El peligro de la no verdad

Fecha: 18 agosto, 2020 por: dariomartinez

No pretendo ser visto como un ilustrado. Resultaría ridículo. Me acopio de una metáfora que permite entender alguna de las tristes situaciones que se viven en nuestro país. «La luz permite ver las tinieblas». Hoy parece que muchos destacan por sus pocas luces. No falta inteligencia, sobra interés por negar la verdad.

Somos herederos del saber antiguo de raíz griega. Resulta ineludible. Nuestro pensar se articula a través de una tecnología en forma de grafos, escritos o hablados, que se hunde en el que fue  su hacer reflexivo más elevado. Un intento orientado a la verdad y a la constitución de una sociedad política (polis) lo más justa posible. Aunque se construyan discursos salpicados de razones artificiales, sofisticadas, y erróneas el legado clásico de los más grandes científicos, artistas y filósofos griegos perdura.

La ignorancia en el límite nos dice poco. Es muy sencillo no prestarle atención. El peligro está en los saberes dirigidos a lo imposible, absoluto, misterioso, diluido en la eterna confusión, en los vaivenes de la opinión (tantas como individuos); éste desgraciadamente es el perfecto semillero para el error y la perpetua confusión. En el gnosticismo rampante de hoy el saber brota espontáneamente y esencialmente de una conciencia tan evidente como incognoscible. Hablando se produce como efecto la falta de entendimiento. El diálogo se torna imposible. La motivación, el interés de sus interlocutores, ahonda en el desacuerdo. El compromiso con las opiniones una barrera infranqueable. La llave hacia el buen argumento, hacia el brillo de las buenas ideas, oxidada por el desprecio por el esfuerzo de la difícil tarea que supone la construcción del verdadero saber.  El estudio es ingrato. Hoy el compromiso emocional puede sustituir el conocimiento necesario y demostrado. En el cenagal del nihilismo la verdad causa risa. Los saberes más rigurosos se han de codear por sobrevivir y encontrar su lugar con pseudosaberes que resultan más atractivos, directos, y accesibles al gran público.

El mercado desabastecido de buen saber demostrativo y dialéctico se consolida. No es por ausencia de un buen hacer dirigido por la razón, es el resultado de una censura sofisticada, racional, ficticia y falsa, que persuade y orienta hacia los perversos fantasmas de la mentira. La posmodernidad logra demoler a Dios, pero no al Dios de las religiones ya triturado entre otros por Espinosa. La posmodernidad lo devalúa todo, lo iguala, ya sea la necedad, ya sea la genialidad, todo da como resultado una falsa isovalencia. Así la libertad de la apariencia nos encadena a la vez que expulsa de la república del saber al sabio. El desprecio del no aprecio una herramienta eficaz.

¿Por qué todo esto? La reciente manifestación en la ciudad de Madrid contra la labor del Gobierno en lo referente a la pandemia del CoV-SARS-2. Los manifestantes se aglutinaron en torno a las ideas de la no existencia como ser con necesidad de permanecer y reproducirse de un virus en muchos casos letal, de la fatuidad del uso de mascarilla, de la repulsa por coactiva de la distancia de seguridad y del rechazo a una futura vacuna.

La nesciencia de fondo es preocupante.

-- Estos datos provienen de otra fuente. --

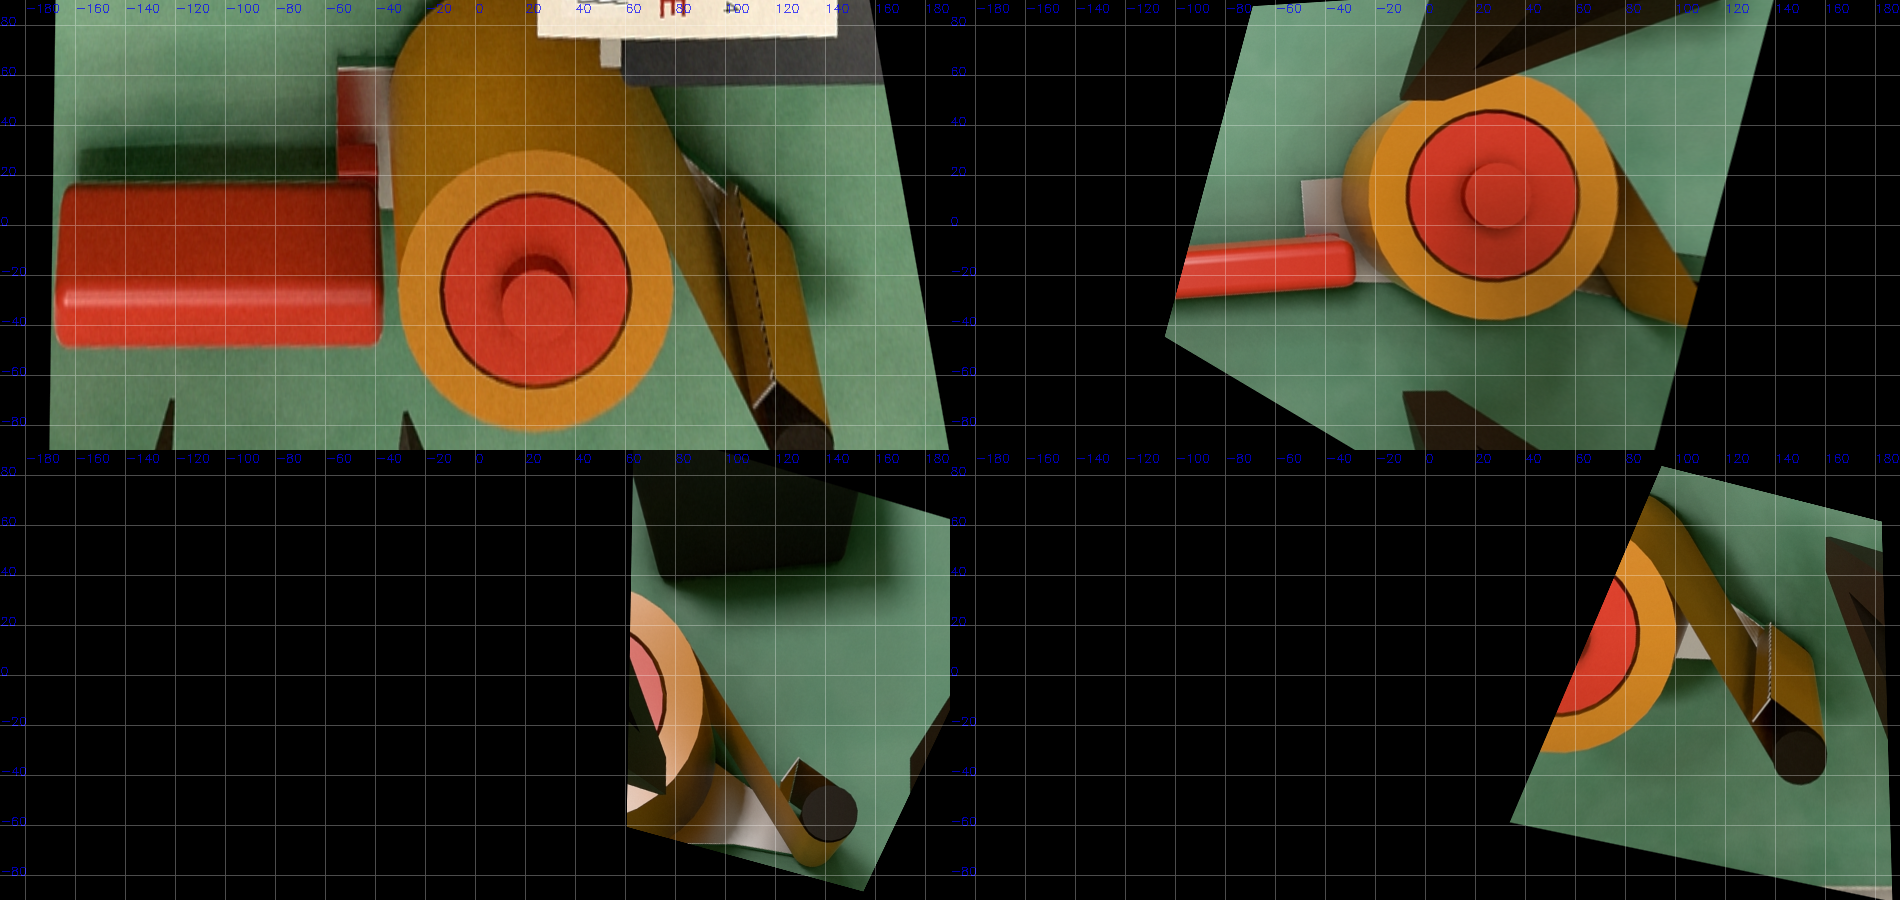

La necesidad de acudir a falsos saberes para dar sentido a sus razonamientos perversos, artificiosos, capaces de poner en peligro su salud, sus vidas y la de los demás, es cuando menos una manifestación de necedad imprudente; digo la de los otros para dar a entender que sin los demás, el individuo que abraza los derechos humanos no es nada.

Después del hombre ha de tenerse en cuenta que en el curso del proceso histórico está la persona, y como tal,  como individuo reconocido por los otros y que vive en una sociedad de personas libres, es un ciudadano. Luego los derechos que potencialmente se violan con respecto a su persona van más allá de lo estrictamente humano. En el seno de un derecho positivo que gozara de un mínimo de salud su aplicación tendría como consecuencia inmediata su capacidad de obligar. El aspecto formal de las leyes, más allá del contenido material, se ejecutaría sin dudar, evitando la apatía de la mayoría y la indiferencia de una minoría bien organizada que considera que las leyes de todos no les incumben a ellos, dada su naturaleza especial, elevada y por supuesto diferencial. Por cierto, identidad por demostrar, al menos ante los demás.

No lo olvidemos: la ignorancia iguala, la sabiduría diferencia.